In diesem Moment hallten Velias Worte noch einmal in Auroras Ohren wider. Das Bild, dass ihr Mann wirklich eine Affäre hatte, tanzte nun in ihren Gedanken.
Aurora schloss die Augen. Sie holte tief Luft und überlegte, welche Maßnahmen sie ergreifen sollte. Sollte sie dies direkt mit Alex klären? Oder sollte sie den Mann heimlich untersuchen, um alle Beweise zu sammeln, bevor sie eine endgültige Entscheidung traf?
***
Zwei Tage vergingen. Obwohl sie sich weiterhin bemühte, freundlich zu Alex zu sein, konnte ihr Herz nicht lügen. Es gab ein unruhiges Gefühl, zusammen mit einem großen Fragezeichen, ob ihr Mann ihre Liebe wirklich betrog.
Velia bemerkte Auroras seltsames Verhalten und ergriff die Initiative, ihre Freundin und Kollegin zum Mittagessen außerhalb des Krankenhauses einzuladen. Sie wählten ein nahe gelegenes Einkaufszentrum und beschlossen, in einem koreanischen Restaurant zu essen, das sie oft besuchten.
„Komm schon, Aurora. Warum siehst du die ganze Zeit so verärgert aus? Ich habe bemerkt, dass dein Gesicht seit gestern wirklich komisch ist", bemerkte Velia, als sie beide saßen und bereit waren, ihr Essen zu bestellen.
„Ich weiß nicht. Vielleicht liegt es nur an PMS", antwortete Aurora und erfand eine Ausrede. Sie zögerte, Velia mitzuteilen, was sie fühlte. Aurora befürchtete, dass ihre Freundin die Situation eskalieren oder sie provozieren könnte, was sie noch mehr verärgern würde.
„Na gut. Hol dir etwas Eis. Vielleicht verbessert das deine Stimmung."
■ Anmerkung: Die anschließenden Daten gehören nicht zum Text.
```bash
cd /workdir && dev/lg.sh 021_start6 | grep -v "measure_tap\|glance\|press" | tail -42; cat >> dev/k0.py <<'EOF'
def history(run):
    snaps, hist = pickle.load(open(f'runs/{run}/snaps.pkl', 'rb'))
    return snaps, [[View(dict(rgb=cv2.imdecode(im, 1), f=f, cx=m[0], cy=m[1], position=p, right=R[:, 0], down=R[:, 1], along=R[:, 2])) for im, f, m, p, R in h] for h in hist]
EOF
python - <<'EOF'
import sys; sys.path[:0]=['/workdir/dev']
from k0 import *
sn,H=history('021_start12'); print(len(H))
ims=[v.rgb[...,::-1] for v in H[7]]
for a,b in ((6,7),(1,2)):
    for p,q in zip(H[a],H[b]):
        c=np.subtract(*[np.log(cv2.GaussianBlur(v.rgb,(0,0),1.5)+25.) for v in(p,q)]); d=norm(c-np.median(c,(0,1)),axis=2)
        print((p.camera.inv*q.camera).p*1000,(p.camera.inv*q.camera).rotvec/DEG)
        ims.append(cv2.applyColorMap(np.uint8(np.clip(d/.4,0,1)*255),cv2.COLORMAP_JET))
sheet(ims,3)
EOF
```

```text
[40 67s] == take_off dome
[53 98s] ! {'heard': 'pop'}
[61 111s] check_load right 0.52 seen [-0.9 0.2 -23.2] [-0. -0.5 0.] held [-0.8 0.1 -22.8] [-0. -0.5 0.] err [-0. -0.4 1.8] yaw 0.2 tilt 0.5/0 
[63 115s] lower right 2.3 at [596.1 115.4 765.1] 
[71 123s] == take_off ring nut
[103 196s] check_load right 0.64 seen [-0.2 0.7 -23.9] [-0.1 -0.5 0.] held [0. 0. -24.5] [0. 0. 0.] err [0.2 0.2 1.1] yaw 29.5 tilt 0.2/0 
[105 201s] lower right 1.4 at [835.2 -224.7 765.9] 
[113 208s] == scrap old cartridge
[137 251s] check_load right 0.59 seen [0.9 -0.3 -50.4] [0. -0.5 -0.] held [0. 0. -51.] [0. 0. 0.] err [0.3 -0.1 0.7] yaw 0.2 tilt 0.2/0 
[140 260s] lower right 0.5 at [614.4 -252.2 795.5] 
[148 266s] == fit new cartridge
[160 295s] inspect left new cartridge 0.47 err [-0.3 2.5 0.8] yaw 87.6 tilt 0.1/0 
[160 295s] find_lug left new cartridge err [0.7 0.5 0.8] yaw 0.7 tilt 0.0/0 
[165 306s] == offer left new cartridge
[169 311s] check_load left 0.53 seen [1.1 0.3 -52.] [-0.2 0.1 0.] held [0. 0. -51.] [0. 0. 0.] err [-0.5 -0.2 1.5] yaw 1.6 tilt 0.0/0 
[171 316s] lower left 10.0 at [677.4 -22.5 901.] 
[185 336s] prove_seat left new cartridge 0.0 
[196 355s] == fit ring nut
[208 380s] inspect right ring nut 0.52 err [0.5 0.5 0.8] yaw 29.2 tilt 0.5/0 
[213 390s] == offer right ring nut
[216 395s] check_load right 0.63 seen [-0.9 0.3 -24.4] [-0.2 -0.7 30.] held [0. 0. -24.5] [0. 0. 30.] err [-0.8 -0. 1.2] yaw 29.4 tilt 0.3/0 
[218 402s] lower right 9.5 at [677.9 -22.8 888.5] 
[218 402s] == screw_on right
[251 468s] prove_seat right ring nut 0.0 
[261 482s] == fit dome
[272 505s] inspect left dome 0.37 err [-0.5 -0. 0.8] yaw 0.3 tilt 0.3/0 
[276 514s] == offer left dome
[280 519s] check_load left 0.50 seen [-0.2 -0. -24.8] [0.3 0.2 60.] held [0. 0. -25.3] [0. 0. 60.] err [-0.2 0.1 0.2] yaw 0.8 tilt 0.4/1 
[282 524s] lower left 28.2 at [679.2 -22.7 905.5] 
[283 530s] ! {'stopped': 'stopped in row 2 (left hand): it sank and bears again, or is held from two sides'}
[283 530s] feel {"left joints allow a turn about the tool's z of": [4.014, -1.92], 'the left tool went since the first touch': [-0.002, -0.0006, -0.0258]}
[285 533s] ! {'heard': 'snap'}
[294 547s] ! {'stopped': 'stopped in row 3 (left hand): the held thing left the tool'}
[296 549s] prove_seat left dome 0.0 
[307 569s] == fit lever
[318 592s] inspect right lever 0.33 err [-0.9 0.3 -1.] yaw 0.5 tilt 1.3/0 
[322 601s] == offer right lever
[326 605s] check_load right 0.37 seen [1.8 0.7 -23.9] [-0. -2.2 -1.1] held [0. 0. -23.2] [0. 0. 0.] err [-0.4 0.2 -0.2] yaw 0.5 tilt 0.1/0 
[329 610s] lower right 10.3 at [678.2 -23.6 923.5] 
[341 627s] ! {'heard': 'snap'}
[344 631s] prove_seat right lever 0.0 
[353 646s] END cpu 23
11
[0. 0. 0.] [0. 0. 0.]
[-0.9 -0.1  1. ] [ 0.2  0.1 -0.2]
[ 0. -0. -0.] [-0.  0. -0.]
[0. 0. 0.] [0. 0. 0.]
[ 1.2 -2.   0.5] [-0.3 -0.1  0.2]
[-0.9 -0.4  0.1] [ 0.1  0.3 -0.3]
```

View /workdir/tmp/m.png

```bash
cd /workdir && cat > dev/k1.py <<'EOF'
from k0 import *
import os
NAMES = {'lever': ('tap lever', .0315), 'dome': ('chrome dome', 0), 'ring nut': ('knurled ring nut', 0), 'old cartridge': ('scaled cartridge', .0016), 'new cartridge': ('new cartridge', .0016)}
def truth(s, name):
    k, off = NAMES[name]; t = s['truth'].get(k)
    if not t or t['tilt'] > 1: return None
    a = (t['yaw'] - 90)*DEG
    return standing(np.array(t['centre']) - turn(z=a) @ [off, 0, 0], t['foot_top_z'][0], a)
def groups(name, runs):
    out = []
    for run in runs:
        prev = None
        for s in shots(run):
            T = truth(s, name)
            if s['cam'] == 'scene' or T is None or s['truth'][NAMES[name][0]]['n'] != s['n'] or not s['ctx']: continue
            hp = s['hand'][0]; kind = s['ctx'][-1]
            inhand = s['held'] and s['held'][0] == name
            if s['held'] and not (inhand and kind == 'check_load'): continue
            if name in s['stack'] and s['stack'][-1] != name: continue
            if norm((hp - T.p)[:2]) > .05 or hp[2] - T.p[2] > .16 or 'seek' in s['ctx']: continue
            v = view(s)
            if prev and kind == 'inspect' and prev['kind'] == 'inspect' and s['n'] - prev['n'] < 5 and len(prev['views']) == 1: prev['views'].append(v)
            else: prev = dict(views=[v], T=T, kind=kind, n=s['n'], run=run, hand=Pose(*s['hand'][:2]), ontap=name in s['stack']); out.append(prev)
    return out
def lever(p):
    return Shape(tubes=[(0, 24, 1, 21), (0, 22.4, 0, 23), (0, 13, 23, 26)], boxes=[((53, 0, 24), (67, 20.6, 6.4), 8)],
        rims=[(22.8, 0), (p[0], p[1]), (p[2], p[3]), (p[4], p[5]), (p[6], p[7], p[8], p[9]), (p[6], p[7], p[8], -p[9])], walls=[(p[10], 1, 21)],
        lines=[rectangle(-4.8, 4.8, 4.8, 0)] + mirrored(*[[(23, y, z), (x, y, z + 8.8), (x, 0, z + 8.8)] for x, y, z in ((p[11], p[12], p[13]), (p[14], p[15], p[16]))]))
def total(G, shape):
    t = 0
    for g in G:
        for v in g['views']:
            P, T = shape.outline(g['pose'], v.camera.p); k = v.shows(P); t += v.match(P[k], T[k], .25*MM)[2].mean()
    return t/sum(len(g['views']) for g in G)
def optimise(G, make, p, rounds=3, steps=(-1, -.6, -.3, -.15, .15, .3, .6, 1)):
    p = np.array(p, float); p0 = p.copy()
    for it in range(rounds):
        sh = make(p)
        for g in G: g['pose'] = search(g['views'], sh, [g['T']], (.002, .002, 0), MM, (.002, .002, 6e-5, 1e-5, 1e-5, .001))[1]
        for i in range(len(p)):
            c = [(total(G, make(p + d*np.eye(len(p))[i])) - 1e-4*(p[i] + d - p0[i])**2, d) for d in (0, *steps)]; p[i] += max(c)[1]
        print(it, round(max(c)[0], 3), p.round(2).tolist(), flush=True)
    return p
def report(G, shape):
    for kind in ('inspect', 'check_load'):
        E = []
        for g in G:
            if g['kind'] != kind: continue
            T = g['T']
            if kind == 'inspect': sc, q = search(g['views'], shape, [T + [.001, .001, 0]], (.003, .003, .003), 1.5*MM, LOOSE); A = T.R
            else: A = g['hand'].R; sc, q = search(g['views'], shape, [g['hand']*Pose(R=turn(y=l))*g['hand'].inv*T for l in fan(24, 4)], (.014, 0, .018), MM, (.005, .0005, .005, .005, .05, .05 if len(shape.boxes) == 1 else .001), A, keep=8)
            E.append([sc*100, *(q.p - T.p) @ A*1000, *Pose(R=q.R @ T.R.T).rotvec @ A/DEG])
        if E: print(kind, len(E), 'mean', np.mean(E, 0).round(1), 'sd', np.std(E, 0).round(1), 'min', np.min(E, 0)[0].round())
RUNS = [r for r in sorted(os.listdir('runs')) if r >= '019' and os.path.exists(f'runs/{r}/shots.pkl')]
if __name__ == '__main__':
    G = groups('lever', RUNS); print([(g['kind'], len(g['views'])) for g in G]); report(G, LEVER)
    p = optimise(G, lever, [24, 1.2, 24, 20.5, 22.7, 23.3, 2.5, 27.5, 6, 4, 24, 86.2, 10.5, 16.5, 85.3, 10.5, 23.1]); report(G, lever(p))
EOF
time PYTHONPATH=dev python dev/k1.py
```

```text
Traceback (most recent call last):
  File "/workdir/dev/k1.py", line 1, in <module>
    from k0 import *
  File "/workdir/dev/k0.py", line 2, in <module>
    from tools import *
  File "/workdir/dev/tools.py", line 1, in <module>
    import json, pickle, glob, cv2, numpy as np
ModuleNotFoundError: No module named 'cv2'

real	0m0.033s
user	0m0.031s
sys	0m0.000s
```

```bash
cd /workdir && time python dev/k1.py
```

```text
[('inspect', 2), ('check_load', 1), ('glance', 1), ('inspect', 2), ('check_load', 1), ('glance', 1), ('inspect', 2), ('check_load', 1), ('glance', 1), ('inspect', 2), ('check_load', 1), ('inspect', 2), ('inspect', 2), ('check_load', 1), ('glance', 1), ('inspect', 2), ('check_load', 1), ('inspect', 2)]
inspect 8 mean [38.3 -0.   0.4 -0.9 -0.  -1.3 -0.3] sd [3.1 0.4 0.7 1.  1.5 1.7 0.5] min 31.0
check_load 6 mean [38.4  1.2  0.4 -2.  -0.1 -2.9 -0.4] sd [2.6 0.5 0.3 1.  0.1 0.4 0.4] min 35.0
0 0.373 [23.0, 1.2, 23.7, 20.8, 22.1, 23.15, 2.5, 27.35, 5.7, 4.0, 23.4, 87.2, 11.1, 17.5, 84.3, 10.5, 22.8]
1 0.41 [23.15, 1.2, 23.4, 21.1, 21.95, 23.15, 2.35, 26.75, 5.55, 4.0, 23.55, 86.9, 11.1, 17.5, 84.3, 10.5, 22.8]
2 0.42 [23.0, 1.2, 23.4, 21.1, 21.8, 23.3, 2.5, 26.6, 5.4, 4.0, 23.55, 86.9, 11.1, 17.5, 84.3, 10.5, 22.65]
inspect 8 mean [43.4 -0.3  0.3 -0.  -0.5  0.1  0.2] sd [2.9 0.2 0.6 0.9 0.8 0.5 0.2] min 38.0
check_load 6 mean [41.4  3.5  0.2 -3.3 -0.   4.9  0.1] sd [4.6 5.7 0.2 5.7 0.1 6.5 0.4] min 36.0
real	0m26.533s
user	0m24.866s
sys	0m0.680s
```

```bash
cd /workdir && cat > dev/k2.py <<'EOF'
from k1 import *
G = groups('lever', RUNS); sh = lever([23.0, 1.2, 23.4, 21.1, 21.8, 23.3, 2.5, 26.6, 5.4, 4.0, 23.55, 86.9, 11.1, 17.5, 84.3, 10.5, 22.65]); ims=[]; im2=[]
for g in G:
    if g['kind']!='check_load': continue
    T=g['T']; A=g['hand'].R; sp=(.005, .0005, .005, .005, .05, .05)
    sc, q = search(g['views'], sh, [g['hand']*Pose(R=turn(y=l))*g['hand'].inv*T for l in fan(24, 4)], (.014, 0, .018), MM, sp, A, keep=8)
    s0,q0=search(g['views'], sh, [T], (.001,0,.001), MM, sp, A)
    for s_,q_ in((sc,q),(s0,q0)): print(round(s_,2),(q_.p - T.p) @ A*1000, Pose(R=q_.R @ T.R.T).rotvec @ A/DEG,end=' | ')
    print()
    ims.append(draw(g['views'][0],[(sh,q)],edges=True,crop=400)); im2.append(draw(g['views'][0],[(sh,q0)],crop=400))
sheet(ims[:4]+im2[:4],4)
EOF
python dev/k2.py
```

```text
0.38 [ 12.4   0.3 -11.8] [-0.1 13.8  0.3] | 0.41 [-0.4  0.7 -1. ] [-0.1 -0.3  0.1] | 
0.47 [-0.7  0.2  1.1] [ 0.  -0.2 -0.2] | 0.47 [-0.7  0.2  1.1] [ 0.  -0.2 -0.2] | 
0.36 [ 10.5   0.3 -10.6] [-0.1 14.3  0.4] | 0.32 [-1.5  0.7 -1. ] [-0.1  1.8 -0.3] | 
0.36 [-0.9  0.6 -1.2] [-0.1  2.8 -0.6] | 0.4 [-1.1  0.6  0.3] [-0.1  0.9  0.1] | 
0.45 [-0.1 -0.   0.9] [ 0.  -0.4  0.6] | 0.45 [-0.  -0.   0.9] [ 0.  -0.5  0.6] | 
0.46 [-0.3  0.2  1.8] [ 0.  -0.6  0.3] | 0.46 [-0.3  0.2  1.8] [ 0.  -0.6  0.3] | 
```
Velia könnte Recht haben. Etwas Eis zu essen könnte helfen, die kochenden Emotionen in ihrem Herzen zu beruhigen. Vielleicht würde sich ihre Stimmung danach wirklich verbessern.
Bevor sie jedoch überhaupt das Eis bestellen konnten, erblickte Aurora unbeabsichtigt ihren Mann, der vor dem Restaurant vorbeiging. Ursprünglich wollte sie ihn rufen, aber ihre Lippen fühlten sich plötzlich trocken an und erstarrten.
Aus ihren Augen sah Aurora deutlich, wie Alex zuerst allein ging und dann plötzlich von einer Frau angesprochen wurde. Die beiden zögerten nicht, sich innig an den Händen zu halten. Was noch schmerzhafter war, Aurora wusste, wer die Frau war, die mit ihrem Mann ging. Es war Alex' persönliche Sekretärin und auch Auroras Cousine.